冷哼一声,袁绍不再理睬他,然后扭头看向萧略等人,惭愧道:“我教子无方,让两位受苦了,还请恕罪。”
这打也打了,骂也骂了,他俩若是在不依不饶,反倒是显得气度狭隘了。
“这本来就是一场误会,袁公不必动怒。”
话毕,刘备亲自将袁熙搀扶起来,算是主动做出让步,以此来缓解尴尬气氛。
“哎,都怪我岁数大了以后,越来越糊涂,临走之时,居然忘记叮嘱我儿照常供给粮饷之事,不然的话,也不会闹出这种误会。”
袁绍并没有撒谎,眼看就要展开计划了,他岂会在这个时候,做出自断双臂的蠢事。
唯一让他感到失望的就是二儿子袁熙,竟然傻到分不清形势,瞎搞一通,幸好他赶回来的及时,否则的话,一旦大错铸成,肠子都得悔青。
“袁公倒是生了个好儿子,秉公办事,刚正不阿,不过...就是太死板了。”萧略说道:“今日幸好没有发生摩擦,不然的话,我们的联军就会成为天下人最大的笑柄。”话毕,他挥了挥手,琅邪军开始收队。
袁绍眼角微微抽搐,虽然儿子有错在先,但是萧略的做法也实在是太过分了,这天底下哪有不给就抢的道理。
袁绍军撤走,琅邪军也陆续回营,三人简单交谈几句后,便是各自离去,此事也只能这样不了了之,不在追究责任。
有了这次教训以后,第二天清晨,文丑便是亲自带队将粮饷送了过来。
清点完毕,萧略笑呵呵走到近前,拱手道:“文丑将军是我心中最敬佩的战将,昨天事情属于公事,我俩之间并无私怨,所以还请多多包涵啊。”
人最怕敬,尤其是受到身份地位高于自己之人的夸赞。
一听这话,文丑反倒是变得惭愧:“萧将军谬赞了,其实仔细想想,倘若换成我军挨饿好几天,难免也会做出些不理智的事情。”
“理解就好。”萧略笑了笑,继续道:“说实话,我与文丑将军一见如故,大有相见恨晚的感觉,今日若是不忙的话,不知可否赏个脸面,你我对酒当歌,痛饮一番,以表我对将军的仰慕之情。”
“这...”
文丑犹豫不决,这喝酒倒没问题,只是他担心此事传到主公耳朵里面,恐怕会引起误会啊。
萧略何等奸诈,顿时猜出他心有顾虑,于是笑道:“身正不怕影子斜,文丑将军一身虎胆,莫非害怕有小人在背后说三道四嘛?”

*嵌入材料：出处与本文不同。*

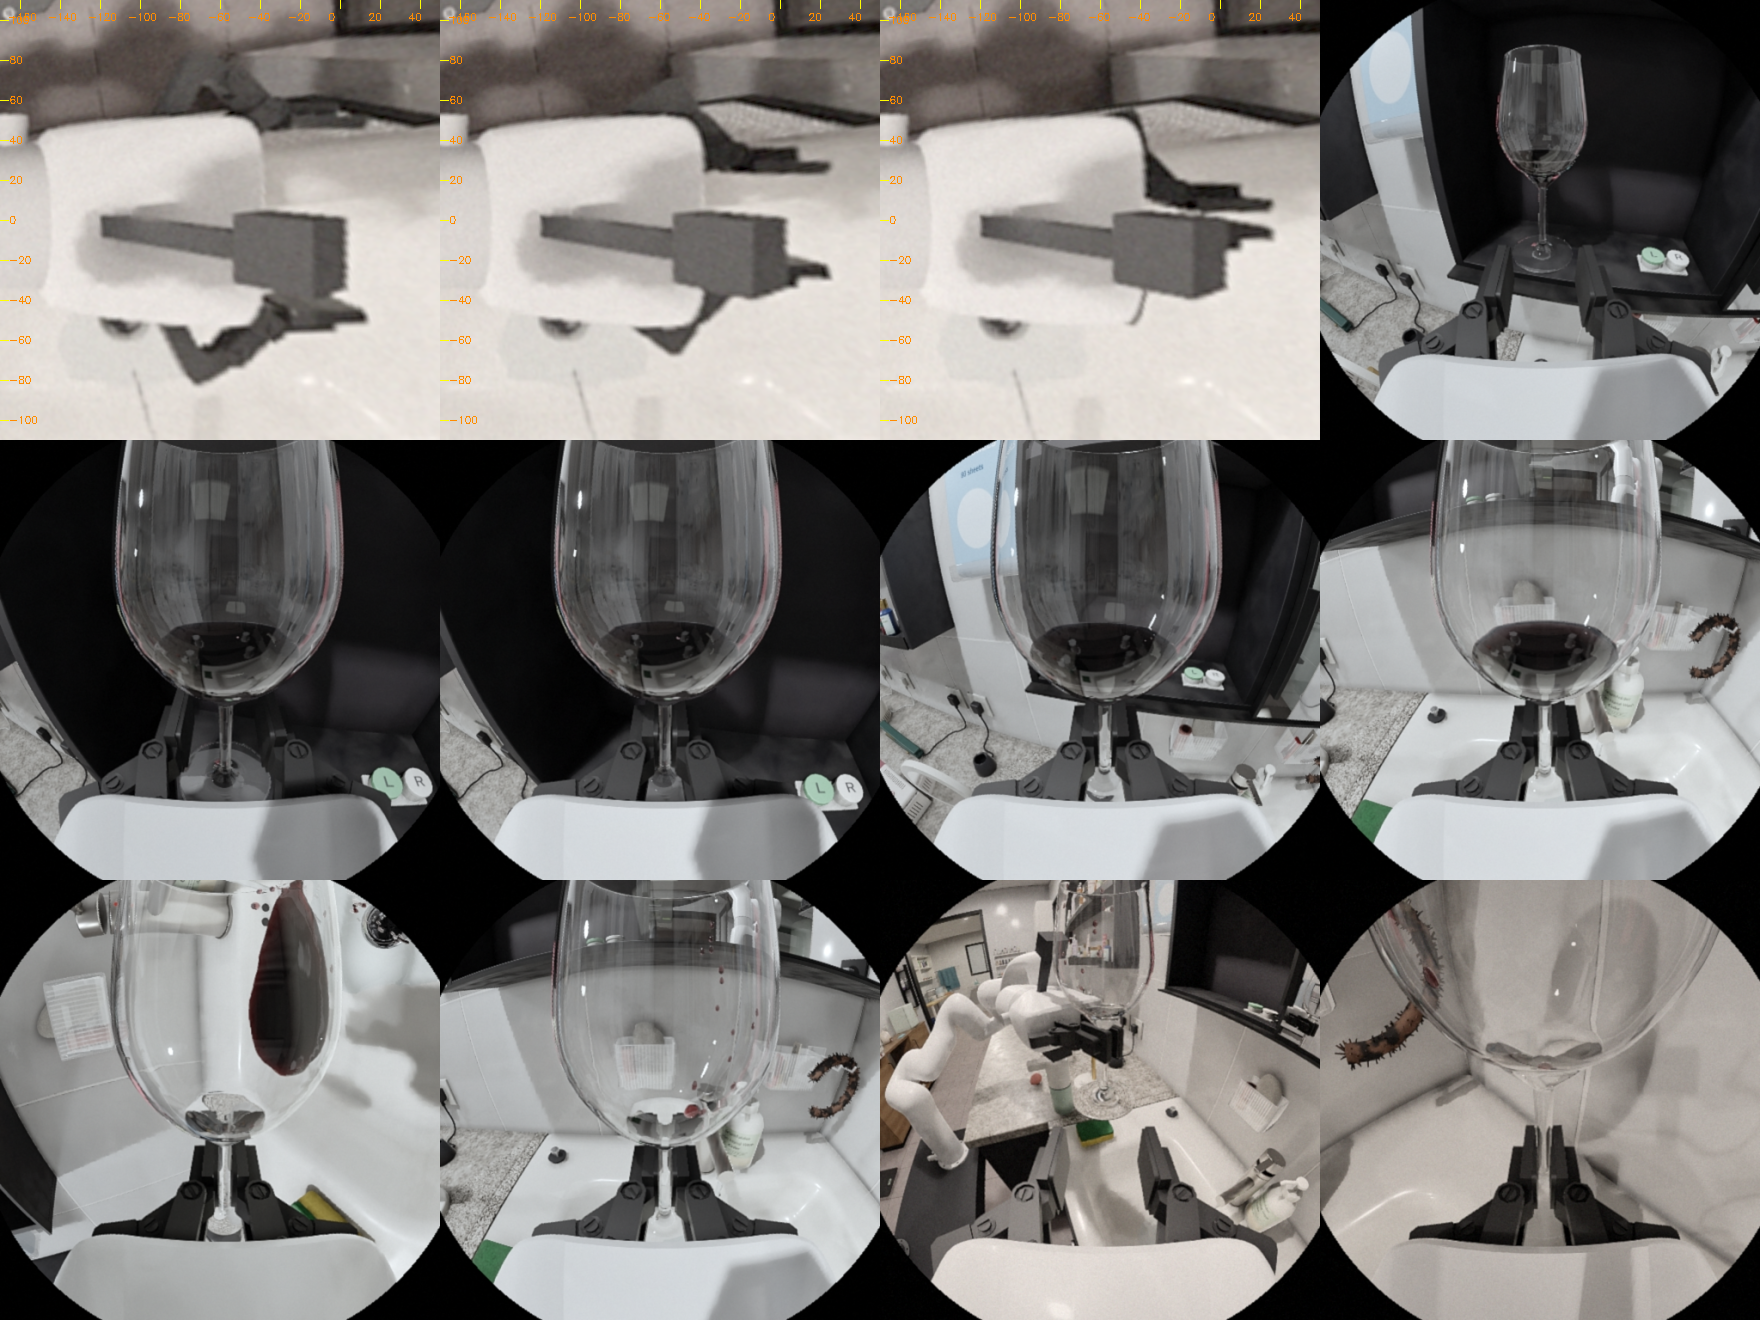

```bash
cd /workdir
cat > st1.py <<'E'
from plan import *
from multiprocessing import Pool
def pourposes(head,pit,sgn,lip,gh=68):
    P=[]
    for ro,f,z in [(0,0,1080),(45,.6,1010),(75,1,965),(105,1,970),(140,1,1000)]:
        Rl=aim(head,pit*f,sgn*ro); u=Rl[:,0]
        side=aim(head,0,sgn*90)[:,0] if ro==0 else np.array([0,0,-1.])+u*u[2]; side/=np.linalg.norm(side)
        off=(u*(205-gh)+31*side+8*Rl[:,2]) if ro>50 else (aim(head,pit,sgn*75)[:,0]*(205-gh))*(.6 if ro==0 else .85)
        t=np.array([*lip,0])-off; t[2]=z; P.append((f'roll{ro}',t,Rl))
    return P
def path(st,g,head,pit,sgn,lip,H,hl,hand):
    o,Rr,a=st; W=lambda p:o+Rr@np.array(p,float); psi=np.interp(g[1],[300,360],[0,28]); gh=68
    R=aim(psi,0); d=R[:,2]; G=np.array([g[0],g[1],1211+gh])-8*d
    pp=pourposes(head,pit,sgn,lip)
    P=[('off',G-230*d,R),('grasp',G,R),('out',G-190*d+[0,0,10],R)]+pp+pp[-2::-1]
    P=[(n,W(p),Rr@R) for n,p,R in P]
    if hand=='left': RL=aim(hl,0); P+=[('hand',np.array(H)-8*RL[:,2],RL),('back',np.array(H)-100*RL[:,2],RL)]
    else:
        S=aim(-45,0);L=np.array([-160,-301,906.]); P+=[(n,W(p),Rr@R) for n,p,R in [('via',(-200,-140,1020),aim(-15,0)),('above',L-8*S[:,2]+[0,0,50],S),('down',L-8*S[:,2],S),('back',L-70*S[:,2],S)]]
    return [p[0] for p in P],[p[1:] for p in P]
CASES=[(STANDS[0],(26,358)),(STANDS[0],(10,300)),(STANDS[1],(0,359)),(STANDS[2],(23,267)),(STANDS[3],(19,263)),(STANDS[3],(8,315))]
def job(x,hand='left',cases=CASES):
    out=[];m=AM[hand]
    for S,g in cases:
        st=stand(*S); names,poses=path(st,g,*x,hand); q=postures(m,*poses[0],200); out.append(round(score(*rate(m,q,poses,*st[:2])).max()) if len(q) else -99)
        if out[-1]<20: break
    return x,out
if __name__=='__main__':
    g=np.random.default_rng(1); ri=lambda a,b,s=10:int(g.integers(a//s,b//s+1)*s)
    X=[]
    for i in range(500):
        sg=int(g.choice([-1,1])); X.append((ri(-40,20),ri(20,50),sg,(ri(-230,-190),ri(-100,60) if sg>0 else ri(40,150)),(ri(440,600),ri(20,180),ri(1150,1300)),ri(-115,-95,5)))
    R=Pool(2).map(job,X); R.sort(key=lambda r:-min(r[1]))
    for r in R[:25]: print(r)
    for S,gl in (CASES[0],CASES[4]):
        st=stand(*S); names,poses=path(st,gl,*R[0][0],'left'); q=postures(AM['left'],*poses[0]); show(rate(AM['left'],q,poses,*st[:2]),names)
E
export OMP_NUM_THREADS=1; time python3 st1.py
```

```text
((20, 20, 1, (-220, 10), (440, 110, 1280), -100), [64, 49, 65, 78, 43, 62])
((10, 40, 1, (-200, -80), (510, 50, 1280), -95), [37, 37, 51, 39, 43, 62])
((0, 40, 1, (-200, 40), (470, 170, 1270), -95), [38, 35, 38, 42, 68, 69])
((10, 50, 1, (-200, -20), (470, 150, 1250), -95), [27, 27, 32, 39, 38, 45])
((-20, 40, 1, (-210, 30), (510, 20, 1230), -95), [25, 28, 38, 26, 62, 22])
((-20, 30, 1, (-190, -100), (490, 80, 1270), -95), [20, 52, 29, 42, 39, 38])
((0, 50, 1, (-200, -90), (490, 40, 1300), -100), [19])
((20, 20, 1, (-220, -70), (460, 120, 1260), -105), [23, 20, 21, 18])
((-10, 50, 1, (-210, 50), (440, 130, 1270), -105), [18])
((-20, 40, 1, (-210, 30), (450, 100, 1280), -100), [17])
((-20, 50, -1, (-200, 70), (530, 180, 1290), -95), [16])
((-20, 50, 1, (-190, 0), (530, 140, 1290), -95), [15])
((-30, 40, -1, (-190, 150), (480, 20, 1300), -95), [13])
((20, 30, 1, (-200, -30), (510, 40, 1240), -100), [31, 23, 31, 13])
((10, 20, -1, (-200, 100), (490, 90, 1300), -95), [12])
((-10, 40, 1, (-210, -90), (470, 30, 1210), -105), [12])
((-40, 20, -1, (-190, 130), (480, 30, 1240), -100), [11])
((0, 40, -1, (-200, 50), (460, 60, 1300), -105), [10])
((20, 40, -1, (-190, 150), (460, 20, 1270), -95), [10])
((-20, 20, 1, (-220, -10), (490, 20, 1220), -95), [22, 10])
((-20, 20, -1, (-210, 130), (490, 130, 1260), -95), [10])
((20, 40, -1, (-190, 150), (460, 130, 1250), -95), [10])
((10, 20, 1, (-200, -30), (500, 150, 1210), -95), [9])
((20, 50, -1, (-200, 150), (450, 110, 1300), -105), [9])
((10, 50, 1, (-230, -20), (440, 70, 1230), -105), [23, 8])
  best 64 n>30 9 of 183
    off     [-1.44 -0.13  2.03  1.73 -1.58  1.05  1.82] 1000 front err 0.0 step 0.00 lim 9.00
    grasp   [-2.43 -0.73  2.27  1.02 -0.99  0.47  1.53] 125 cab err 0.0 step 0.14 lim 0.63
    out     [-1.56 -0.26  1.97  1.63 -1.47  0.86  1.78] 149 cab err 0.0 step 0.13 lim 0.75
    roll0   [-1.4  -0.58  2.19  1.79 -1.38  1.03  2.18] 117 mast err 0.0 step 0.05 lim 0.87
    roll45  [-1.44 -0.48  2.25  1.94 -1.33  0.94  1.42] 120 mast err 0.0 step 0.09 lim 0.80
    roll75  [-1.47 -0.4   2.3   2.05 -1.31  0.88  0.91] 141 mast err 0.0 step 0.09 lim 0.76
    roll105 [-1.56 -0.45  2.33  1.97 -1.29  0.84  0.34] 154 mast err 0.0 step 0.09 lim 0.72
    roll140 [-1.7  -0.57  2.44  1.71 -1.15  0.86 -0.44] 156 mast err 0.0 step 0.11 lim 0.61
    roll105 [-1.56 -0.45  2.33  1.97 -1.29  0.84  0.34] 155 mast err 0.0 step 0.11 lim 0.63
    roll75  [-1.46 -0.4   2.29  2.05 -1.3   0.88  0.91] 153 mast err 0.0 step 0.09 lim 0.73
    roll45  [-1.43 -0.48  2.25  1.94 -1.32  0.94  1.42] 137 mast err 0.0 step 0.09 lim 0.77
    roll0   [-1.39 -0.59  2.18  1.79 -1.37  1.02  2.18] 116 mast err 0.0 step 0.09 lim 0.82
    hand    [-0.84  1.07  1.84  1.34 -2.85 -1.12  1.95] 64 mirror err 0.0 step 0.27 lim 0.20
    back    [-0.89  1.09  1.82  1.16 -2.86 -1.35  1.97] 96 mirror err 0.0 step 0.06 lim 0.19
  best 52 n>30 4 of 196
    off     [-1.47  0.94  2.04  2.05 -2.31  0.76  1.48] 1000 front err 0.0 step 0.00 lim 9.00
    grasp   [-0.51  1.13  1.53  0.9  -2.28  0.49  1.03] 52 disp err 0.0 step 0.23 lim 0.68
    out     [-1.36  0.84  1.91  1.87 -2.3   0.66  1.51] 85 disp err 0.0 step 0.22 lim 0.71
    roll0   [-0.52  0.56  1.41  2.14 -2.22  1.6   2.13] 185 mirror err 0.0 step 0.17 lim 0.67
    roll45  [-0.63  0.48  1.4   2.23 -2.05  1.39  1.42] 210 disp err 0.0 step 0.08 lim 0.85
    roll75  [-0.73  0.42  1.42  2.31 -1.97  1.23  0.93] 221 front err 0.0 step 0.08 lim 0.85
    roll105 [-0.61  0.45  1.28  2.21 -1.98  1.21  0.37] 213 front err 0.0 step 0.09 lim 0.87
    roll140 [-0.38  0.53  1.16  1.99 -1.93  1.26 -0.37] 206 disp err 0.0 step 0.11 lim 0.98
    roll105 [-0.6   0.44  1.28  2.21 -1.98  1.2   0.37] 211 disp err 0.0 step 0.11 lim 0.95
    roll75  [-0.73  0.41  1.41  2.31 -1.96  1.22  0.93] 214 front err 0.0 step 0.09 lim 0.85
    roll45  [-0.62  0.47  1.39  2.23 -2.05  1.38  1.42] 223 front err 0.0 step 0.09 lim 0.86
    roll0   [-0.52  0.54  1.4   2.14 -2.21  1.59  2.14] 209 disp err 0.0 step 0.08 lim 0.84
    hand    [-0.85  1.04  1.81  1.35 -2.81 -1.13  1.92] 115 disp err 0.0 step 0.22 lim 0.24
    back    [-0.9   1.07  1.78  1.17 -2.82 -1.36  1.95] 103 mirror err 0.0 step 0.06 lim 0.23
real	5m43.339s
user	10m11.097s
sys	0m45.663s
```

这么一激,文丑果然是受不了:“我何惧之有,方才走神,我只是在想晚上喝什么酒更加痛快而已。”
“哈哈,有这句话,我就放心了,晚上见。”
“好,晚上见。”
目送走文丑以后,萧略嘴角掀起一抹笑容,喃喃自语:“如果能把颜良,文丑两员战将收于账下,那么自己的军队岂不是可以与曹操的虎贲军相媲美了!”
……
二公子府邸。
房间中。
自从被父亲狠狠踢了脚以后,袁熙就感觉胸口一直隐隐作痛,躺在床榻上休养好几天,依旧不见好转。
妻子甄宓将熬好的汤药递给了他,美眸中有着心疼之色,柔声道:“夫君是心中憋着一口怒气,所以伤势才丝毫不见起色,长此以往下去,你只会害了自己。”
“哎,你说说看,我何罪之有,父亲为何那样对待我?”
回忆起那日情景,袁熙就气不打一处来,众目睽睽之下挨顿打,他简直是颜面扫地。
“夫君秉公办事,其实并无过错,但...错就错在,你不善揣摩父亲的心思。”
甄宓不但长得美貌绝伦,脑袋更是聪颖无比,她虽未出门,但却能从夫君的只言片语中猜出个八九不离十。
“哼,我就是看不惯萧略那副嚣张的模样。”袁熙咬牙切齿道。
“你呀,就是太固执了,父亲不是常教导你们说,天下没有永远的敌人,只有永恒的利益。”甄宓说道:“像萧略那样的人若是利用好了,或许会成为夫君今后一大助力的。”